Over the last couple of years numerous class actions have been filed against life insurance companies alleging that the companies should be required to perform searches of the Social Security Death Master File database to ascertain whether death benefits may be due that have not been claimed by beneficiaries.  This has also been the focus of regulatory action by some insurance departments.  In one of the first appellate decisions on this issue, the Ohio Court of Appeals recently upheld a trial court’s decision dismissing the complaint for failure to state a claim upon which relief could be granted.  This decision likely will be quite helpful to insurers litigating this issue in other cases.

In Andrews v. Nationwide Mutual Insurance Company, 2012 Ohio 4935, 2012 Ohio  App. LEXIS 4318 (Ohio Ct. App. Oct. 25, 2012), the plaintiffs brought a putative class action alleging that Nationwide breached the duty of good faith and fair dealing under life insurance policies by failing to take reasonable steps to ascertain whether insureds had died and death benefits were due but unclaimed.  The trial court dismissed the complaint both on the ground that the plaintiffs lacked standing and because the claims alleged were barred by the plain language of the policies.  Id. at *3-6. 

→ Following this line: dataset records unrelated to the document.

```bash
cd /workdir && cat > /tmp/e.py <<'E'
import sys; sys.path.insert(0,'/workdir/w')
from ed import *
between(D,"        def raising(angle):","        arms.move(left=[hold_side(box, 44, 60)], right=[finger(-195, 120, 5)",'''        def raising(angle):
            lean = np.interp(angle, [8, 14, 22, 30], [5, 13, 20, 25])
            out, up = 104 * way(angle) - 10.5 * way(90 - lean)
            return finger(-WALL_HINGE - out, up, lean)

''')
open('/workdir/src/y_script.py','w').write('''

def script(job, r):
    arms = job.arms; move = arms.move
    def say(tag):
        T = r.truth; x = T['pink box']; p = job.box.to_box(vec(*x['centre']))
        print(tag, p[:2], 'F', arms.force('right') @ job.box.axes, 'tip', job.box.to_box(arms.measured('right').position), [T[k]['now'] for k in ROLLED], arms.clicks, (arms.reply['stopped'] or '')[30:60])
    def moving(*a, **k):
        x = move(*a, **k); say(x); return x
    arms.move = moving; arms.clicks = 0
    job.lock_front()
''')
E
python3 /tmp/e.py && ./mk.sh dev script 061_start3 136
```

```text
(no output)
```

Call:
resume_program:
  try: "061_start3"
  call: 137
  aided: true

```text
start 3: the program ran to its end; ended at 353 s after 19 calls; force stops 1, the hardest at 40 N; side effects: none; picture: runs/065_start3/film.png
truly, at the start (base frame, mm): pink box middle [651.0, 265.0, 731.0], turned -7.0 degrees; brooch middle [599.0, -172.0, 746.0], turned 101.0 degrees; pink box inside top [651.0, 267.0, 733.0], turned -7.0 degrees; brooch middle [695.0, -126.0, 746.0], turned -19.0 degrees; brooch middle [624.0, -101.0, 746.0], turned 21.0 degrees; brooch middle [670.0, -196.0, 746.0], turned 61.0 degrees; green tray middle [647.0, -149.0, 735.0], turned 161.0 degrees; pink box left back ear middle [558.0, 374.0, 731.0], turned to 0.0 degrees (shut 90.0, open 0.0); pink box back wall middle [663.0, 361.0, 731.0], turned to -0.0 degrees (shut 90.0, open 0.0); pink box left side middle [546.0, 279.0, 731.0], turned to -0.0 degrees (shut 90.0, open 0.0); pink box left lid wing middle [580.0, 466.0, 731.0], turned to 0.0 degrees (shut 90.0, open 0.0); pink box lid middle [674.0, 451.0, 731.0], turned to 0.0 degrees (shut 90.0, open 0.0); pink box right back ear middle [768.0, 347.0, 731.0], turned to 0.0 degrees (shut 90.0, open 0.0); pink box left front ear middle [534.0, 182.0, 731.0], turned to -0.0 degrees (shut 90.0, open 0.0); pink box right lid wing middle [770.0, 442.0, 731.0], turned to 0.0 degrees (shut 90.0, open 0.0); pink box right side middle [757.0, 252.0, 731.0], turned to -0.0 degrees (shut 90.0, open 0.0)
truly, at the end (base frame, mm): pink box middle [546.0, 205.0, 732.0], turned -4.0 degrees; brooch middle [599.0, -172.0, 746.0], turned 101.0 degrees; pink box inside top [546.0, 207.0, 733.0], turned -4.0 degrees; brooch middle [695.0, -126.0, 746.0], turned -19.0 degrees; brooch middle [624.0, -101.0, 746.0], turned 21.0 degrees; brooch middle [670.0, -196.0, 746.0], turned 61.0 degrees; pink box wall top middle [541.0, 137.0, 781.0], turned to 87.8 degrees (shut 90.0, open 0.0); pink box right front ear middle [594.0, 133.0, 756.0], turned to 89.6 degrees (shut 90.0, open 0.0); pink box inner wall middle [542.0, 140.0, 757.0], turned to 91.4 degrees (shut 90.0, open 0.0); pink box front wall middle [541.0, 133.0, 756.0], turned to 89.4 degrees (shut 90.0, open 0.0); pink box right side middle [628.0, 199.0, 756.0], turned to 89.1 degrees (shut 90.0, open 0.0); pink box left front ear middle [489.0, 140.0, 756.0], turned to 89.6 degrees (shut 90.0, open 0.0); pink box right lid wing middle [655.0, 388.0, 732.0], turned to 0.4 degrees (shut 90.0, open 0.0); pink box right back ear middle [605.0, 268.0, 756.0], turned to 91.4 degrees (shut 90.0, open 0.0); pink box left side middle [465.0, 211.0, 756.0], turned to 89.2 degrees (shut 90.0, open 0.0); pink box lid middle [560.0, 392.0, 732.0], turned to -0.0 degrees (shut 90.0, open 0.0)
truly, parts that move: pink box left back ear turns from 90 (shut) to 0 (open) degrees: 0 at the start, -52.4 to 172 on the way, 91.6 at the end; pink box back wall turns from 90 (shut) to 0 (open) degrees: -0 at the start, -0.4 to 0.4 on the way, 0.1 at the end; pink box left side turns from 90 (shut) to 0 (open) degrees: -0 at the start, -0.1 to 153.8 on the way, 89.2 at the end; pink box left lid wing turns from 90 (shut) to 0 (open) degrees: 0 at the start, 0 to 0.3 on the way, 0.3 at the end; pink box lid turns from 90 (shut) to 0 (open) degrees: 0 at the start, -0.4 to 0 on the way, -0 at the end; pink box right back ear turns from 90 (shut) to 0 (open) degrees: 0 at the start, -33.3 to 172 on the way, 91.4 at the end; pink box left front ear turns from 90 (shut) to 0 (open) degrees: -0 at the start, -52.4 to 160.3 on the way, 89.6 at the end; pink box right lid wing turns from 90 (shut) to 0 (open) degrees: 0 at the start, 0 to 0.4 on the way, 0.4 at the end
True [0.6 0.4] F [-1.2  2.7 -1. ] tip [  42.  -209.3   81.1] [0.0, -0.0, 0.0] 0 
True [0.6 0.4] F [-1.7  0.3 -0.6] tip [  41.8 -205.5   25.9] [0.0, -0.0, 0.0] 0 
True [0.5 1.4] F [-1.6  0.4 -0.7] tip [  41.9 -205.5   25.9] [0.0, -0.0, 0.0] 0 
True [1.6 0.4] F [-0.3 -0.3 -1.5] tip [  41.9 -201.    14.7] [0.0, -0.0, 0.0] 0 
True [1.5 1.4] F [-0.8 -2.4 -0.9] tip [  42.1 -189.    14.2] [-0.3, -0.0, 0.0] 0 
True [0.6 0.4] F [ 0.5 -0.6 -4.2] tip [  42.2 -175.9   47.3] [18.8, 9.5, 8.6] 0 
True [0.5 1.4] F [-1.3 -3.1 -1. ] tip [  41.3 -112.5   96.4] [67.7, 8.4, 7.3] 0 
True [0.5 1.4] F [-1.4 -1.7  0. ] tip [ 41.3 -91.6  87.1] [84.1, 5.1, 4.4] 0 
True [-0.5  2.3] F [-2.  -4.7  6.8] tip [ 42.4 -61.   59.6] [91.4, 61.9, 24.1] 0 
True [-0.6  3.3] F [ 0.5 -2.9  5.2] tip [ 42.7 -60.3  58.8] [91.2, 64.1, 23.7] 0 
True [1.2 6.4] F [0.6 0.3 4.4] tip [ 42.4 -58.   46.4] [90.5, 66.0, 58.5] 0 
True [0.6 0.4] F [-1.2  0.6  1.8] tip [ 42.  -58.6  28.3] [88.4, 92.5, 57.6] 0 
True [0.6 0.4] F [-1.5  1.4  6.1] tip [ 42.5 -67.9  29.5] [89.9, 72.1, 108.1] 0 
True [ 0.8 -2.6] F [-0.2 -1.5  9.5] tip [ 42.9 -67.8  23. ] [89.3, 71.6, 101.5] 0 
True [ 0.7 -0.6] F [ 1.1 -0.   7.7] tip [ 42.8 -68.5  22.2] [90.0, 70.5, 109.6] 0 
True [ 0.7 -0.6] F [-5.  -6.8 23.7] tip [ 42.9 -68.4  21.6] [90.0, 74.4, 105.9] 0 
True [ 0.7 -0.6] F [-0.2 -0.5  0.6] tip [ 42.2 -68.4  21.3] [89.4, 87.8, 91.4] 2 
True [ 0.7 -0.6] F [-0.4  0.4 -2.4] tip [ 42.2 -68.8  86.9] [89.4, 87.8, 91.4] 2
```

The Ohio Court of Appeals assumed that the plaintiffs had standing and affirmed the dismissal based on the policy language.  One of the policies provided that:

We agree to pay the Death Proceeds to the Beneficiary upon receiving proof that the Insured has died while this Policy is in force and before the Maturity Date.

* * *

[Nationwide] will pay the Death proceeds to the Beneficiary after we receive at our Home Office  proof of death satisfactory to us and such other information as we reasonably require.

Id. at *11-12 (emphasis added by court).  The opinion indicated that this form of policy language was required in Ohio by statute.  Id. at *2-3 n.1.  The court reasoned that “[t]he terms ‘receipt’ and ‘receiving’ demonstrate Nationwide’s passive role in establishing an insured party’s proof of death; they do not connote an obligation to procure such information,” and “[t]hus, a finding obligating Nationwide to solicit or gather information pertaining to an insured’s death would be contrary to the terms contained in the insurance policy.”  Id. at *12-13.  The plaintiffs argued that because death is inevitable, the duty of good faith and fair dealing requires proactive action by a life insurer.  The court of appeals rejected that position , explaining that “[w]hile we understand that the death of an insured party is an inevitable fact, we are not persuaded that such certainty places an additional duty on Nationwide beyond what is expressed in the life insurance contracts, and appellants provide no case law to support such a proposition.”  Id. at *15.  The court further reasoned that “[i]n the absence of legislative or administrative regulatory action, we will not import additional unspoken duties and obligations onto Nationwide that will conflict with the parties’ contracted terms.”  Id. at *16.

In some jurisdictions, a statute or regulation requires a life insurer to conduct searches of the Social Security Death Master File.  But absent such a legislative or regulatory requirement, and where a putative class action attempts to retroactively impose such a requirement before the statute or regulation took effect, this decision should be helpful to insurers in defending against this type of class action litigation.  This decision will be especially helpful where the insurer’s policy language is analogous to the provision quoted above.